Gadget. Sumber ilustrasi: PEXELS/ThisIsEngineering

Perkembangan dunia pendidikan di Indonesia terus diwarnai dinamika yang tak pernah berhenti tertahan oleh bendungan kritik dan badai. Kritik dan badai yang menderanya tidak saja datang dari luar "kawasan" pendidikan, namun juga dari dalam diri baik pemerintah, instansi, guru bahkan dari si pembelajar sendiri.

Setelah berbagai isu besar yang menjadi bahan perbincangan nasional, baik tentang kualitas umum pendidikan, kualitas guru, keterbatasan fasilitas, RSBI, buku, LKS "bermasalah", kini isu besar yang sedang menunggu masukan dari khalayak umum adalah rencana pemerintah yang akan merombak kurikulum KTSP yang saat ini sedang digunakan dengan Kurikulum 2013 yang konon adalah kurikulum "perasan" dari perkembangan kondisi yang ada saat ini.

Kurikulum 2013 kali ini disikapi oleh anggota masyarakat dengan berbeda-beda. Ribuan masukan telah disampaiakan, baik yang murni sebagai masukan hingga masukan keberatan jika mata pelajaran tertentu dihilangkan akan mengajar apa. Kita tentu mengapresiasi segala masukan itu, karena mereka yang memberikan masukan memiliki pertimbangan yang berbeda dan latar belakang yang berbeda pula.

Ada dua pendapat secara umum dalam menyikapi rencana perubahan kurikulum. Pertama, mereka menyatakan bahwa sejatinya pemberlakuan Kurikulum 2013 belum penting. Menurut mereka sebenarnya kurikulum saat ini sudah baik, hanya tinggal mengoptimalkan sisi implementasinya. Masih ada kekurangan dan perlu terus ditingkatkan pengawasaannya dalam implementasi. Kedua, mereka yang menganggap penting untuk segera diberlakukan, karena tuntutan perkembangan jaman, tehnologi, dan pertimbangan karakter anak muda (siswa) yang semakin hari semakin mengkhawatirkan.

Di samping itu, dalam Kurikulum 2013 direncanakan adanya pengurangan jumlah mata pelajaran yang lebih mengerucut pada penekanan pelajaran pendidikan karakter, bahasa dan matematika untuk sekolah dasar (SD), dan dengan pengurangan beberapa mata pelajaran untuk tingkat SMP dan SMU/ SMK. Selain itu, jumlah jam untuk semua jenjang pendidikan akan ditambah hingga masing-masing 4-5 jam tiap bulan.

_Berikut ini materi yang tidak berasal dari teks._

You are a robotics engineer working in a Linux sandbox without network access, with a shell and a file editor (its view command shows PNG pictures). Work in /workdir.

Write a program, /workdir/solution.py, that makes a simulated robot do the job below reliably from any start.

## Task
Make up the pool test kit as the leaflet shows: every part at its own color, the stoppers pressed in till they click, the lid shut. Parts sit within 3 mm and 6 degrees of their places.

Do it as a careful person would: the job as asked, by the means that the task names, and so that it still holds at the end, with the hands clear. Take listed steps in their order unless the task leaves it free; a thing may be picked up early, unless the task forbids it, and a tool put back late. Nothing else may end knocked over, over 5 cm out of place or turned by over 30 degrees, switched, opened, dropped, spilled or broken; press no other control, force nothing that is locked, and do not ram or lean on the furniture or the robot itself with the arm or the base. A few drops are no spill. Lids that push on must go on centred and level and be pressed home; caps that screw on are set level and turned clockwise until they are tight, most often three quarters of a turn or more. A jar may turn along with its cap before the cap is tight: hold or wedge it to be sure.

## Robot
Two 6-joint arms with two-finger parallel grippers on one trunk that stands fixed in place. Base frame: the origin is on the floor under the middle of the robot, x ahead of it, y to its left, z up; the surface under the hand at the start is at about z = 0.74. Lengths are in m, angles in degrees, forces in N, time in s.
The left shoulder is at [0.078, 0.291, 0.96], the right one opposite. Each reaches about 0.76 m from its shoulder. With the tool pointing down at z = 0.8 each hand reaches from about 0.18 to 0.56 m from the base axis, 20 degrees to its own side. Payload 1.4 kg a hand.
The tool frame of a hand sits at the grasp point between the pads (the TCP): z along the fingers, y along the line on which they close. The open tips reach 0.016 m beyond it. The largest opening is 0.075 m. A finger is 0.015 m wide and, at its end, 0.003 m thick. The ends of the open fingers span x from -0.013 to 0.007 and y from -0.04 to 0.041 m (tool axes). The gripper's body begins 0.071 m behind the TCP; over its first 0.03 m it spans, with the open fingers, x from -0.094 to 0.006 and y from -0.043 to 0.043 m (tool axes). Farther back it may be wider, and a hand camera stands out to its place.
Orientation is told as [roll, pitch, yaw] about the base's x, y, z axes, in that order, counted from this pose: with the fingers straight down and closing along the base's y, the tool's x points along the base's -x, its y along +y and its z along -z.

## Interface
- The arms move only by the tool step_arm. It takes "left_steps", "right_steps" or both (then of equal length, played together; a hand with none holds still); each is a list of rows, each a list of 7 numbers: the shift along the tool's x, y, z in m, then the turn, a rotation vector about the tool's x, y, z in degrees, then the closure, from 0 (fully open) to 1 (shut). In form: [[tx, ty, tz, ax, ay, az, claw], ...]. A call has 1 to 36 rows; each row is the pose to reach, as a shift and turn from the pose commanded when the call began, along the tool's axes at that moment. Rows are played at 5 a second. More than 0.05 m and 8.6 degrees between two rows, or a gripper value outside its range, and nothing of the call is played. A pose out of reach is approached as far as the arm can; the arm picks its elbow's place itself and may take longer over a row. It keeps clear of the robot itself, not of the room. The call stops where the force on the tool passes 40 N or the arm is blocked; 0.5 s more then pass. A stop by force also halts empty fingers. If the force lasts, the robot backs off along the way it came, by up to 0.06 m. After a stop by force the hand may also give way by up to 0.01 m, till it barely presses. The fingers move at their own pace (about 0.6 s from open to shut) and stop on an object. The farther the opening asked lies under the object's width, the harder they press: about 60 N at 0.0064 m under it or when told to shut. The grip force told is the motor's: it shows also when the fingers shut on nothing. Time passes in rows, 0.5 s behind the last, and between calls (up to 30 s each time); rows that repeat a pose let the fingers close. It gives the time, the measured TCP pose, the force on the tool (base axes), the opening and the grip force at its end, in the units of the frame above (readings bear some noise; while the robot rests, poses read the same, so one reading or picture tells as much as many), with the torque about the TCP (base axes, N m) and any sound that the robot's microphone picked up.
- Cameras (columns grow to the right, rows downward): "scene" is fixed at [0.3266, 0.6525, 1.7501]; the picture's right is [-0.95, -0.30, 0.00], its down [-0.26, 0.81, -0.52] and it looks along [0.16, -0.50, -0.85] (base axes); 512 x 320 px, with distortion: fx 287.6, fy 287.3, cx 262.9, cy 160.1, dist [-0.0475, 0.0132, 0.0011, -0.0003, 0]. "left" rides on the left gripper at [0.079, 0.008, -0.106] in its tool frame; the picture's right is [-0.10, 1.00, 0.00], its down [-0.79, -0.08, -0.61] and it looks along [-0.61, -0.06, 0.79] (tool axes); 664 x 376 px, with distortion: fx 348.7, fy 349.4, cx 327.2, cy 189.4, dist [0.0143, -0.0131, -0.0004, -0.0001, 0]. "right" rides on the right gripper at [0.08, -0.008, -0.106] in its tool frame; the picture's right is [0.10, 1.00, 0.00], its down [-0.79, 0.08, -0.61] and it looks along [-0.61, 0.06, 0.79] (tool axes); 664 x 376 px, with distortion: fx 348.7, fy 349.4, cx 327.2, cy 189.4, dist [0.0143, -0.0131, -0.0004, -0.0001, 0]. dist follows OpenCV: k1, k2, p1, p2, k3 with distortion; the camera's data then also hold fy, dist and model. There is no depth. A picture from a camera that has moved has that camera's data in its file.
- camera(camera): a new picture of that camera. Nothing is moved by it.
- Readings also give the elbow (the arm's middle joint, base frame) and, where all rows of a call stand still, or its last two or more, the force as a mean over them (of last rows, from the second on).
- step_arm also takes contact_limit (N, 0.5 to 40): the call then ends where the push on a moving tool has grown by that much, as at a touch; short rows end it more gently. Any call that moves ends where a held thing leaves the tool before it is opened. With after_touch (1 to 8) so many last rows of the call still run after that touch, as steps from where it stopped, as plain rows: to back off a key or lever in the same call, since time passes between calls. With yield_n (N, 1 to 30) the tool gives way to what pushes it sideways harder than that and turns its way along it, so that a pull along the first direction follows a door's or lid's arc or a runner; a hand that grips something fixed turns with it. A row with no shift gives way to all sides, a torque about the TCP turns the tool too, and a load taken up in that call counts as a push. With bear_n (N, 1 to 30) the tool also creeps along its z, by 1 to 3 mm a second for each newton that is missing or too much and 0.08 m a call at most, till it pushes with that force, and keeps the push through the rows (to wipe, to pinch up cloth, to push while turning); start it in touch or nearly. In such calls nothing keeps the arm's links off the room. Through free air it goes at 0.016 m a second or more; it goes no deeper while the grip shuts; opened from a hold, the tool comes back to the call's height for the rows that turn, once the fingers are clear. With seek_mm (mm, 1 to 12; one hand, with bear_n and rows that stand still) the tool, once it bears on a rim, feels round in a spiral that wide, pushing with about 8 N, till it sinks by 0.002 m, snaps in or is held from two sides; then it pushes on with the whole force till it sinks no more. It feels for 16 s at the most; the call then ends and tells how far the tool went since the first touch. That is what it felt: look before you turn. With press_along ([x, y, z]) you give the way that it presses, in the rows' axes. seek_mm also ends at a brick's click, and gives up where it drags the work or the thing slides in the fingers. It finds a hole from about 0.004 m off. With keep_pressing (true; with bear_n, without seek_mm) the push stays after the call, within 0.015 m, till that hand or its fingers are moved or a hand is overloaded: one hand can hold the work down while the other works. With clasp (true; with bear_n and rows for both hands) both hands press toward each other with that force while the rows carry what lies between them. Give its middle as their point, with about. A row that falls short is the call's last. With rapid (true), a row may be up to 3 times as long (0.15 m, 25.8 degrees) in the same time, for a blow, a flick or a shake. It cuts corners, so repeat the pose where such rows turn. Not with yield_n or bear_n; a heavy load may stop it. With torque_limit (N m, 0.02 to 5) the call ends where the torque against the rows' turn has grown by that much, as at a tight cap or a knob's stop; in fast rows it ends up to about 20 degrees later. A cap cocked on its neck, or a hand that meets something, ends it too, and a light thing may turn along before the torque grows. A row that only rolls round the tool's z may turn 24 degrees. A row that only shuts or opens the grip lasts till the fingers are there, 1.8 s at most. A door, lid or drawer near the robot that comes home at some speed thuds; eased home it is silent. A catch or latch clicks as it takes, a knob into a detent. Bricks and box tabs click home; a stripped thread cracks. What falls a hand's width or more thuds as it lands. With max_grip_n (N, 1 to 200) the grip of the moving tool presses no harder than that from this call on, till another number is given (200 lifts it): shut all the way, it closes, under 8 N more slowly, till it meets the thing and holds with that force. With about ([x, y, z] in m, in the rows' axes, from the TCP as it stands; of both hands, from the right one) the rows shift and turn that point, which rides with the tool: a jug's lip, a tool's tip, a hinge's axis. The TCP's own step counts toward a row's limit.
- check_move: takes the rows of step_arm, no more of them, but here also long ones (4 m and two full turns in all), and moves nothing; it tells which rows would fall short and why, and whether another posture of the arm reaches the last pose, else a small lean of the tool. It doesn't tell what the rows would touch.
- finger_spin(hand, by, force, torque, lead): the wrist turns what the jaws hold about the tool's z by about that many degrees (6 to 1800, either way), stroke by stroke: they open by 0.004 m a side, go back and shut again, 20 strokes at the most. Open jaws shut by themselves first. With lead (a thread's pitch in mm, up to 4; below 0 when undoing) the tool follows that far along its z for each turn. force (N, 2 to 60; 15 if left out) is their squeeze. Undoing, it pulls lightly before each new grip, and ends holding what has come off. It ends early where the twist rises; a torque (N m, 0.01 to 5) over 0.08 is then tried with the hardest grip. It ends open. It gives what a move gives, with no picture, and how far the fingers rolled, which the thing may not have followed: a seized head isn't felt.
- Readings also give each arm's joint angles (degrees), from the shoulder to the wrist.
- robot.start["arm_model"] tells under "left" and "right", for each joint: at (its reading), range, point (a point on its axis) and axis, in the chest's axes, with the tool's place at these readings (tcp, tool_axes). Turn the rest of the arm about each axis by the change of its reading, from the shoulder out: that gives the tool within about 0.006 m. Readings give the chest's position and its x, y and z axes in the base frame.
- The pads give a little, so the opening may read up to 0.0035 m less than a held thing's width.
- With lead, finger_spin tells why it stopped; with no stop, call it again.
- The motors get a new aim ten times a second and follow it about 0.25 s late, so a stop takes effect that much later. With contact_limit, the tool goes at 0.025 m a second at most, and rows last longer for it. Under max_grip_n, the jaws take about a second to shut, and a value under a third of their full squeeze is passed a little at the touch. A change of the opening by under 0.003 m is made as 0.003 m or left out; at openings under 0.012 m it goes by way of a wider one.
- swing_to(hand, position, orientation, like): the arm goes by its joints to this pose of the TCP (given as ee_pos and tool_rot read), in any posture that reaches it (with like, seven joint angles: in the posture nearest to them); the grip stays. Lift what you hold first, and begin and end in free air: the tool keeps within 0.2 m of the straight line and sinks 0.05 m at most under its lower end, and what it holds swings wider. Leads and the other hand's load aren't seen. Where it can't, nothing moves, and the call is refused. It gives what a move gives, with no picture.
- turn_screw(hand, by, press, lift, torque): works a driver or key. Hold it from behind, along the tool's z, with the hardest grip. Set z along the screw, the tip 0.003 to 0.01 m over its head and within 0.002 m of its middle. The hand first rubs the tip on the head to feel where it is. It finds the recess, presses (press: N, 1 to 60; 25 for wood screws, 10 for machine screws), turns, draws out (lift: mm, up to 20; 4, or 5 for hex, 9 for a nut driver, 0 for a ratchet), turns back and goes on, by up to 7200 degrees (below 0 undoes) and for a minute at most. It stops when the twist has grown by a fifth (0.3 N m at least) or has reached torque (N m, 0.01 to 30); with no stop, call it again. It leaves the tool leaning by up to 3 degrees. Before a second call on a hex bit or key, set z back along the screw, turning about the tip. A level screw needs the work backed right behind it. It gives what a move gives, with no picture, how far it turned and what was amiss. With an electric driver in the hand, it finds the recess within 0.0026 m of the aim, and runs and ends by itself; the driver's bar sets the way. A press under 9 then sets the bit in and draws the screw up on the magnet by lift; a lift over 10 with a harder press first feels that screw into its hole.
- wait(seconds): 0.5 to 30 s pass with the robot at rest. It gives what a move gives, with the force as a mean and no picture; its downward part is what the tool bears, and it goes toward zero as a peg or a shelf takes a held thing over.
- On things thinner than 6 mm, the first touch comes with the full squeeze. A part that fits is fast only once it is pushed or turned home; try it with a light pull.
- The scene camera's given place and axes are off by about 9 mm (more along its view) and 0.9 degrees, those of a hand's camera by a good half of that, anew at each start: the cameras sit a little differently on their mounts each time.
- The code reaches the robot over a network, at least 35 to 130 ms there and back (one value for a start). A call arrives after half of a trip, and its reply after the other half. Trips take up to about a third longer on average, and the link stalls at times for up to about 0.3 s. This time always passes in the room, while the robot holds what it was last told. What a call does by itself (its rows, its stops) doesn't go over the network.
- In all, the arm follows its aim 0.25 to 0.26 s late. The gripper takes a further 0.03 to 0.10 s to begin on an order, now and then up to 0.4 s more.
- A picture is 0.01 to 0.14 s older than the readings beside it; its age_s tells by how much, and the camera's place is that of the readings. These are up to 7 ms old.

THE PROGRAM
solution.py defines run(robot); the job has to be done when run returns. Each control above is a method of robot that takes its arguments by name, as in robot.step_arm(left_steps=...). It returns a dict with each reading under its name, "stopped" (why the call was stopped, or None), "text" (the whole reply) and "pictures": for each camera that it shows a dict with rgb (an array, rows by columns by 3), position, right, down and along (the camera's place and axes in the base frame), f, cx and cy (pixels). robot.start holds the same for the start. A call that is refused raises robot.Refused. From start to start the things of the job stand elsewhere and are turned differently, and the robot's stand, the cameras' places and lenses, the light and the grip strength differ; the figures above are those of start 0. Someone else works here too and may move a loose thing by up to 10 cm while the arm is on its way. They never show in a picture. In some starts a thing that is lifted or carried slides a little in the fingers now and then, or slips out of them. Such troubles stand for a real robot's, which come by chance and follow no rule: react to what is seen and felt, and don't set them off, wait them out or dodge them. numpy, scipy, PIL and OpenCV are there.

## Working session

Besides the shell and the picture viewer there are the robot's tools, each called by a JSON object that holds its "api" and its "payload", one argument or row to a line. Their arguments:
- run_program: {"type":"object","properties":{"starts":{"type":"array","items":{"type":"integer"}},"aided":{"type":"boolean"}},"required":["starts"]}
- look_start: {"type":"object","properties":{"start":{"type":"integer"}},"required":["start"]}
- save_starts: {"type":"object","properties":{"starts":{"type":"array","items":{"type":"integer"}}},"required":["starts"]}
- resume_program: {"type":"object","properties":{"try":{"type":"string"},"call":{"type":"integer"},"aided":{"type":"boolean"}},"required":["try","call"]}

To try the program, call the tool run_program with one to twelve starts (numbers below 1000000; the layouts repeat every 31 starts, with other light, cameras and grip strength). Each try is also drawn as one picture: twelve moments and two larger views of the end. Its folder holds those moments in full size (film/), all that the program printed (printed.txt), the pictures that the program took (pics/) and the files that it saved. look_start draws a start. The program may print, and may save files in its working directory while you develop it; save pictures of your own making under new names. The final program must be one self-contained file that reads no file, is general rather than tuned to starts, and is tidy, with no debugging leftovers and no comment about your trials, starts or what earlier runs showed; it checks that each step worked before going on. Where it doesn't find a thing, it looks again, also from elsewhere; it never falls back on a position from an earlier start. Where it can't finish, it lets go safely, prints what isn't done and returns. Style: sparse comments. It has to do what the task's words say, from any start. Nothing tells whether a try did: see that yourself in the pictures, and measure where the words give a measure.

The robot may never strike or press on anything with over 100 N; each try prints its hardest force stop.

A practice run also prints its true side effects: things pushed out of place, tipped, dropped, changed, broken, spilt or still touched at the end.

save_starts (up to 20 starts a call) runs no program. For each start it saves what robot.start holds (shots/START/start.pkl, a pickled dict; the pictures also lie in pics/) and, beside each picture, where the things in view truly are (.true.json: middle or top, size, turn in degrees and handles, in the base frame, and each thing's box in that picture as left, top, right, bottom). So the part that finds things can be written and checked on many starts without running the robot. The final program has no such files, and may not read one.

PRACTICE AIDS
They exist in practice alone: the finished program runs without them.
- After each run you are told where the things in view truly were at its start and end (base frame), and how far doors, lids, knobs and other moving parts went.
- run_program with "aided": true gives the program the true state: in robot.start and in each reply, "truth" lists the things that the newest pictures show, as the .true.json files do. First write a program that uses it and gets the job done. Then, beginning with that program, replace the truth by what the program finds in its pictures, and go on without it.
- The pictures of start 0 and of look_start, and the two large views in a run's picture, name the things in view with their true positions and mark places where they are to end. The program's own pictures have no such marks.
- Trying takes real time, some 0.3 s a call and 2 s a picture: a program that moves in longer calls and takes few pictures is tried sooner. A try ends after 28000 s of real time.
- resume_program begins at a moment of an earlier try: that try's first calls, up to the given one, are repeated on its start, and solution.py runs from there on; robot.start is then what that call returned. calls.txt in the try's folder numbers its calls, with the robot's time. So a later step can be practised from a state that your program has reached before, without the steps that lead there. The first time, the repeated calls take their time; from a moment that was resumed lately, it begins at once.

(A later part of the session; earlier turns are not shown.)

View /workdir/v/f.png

Kurikulum saat ini sering dipandang tidak memihak kepada anak karena beban pelajaran yang terlalu banyak.

Hanya sekedar flesbek ke kurikulum masa lalu, era dimana penulis masih duduk di bangku Sekolah Dasar pada era 80-an, kita hanya belajar beberapa pelajaran misalnya, Matematika, Bahasa Indonesia, PMP, IPA, IPS, Agama, Olah Raga dan Ketrampilan, minus pelajaran-pelajaran yang berbasis tehnologi, karena saat itu perkembangan tehnologi informasi belum seperti saat ini. Beban dari pelajaran-pelajaran tersebut tidak setinggi saat ini, yang terkesan "disengaja" untuk membuat anak bingung. "Siswa makin bingung, pelaku pendidikan semakin senang.", karena di sanalah dapat dimanfaatkan. Maka tidak jarang pula, siswa sekarang yang justru disarankan oleh gurunya untuk mengikuti Bimbel (Bimbingan Belajar). Menyedihkan.

Keindahan yang dulu terasa dan penulis masih rasakan hingga sekarang adalah siswa tidak ada kewajiban untuk membeli buku sendiri, karena memang disediakan oleh pihak sekolah. Siswa dipinjami buku ketika awal tahun pelajaran, dan harus dikembalikan pada akhir tahun pelajaran. Satu buku cukup untuk setahun, tidak perlu meminjam atau bahkan membeli tiap cawu atau semester. Dengan kesederhanaan kurikulum pada era itu, toh outputnya adalah para pemimpin negara saat ini, yang dari sisi afektif sebenarnya juga bagus.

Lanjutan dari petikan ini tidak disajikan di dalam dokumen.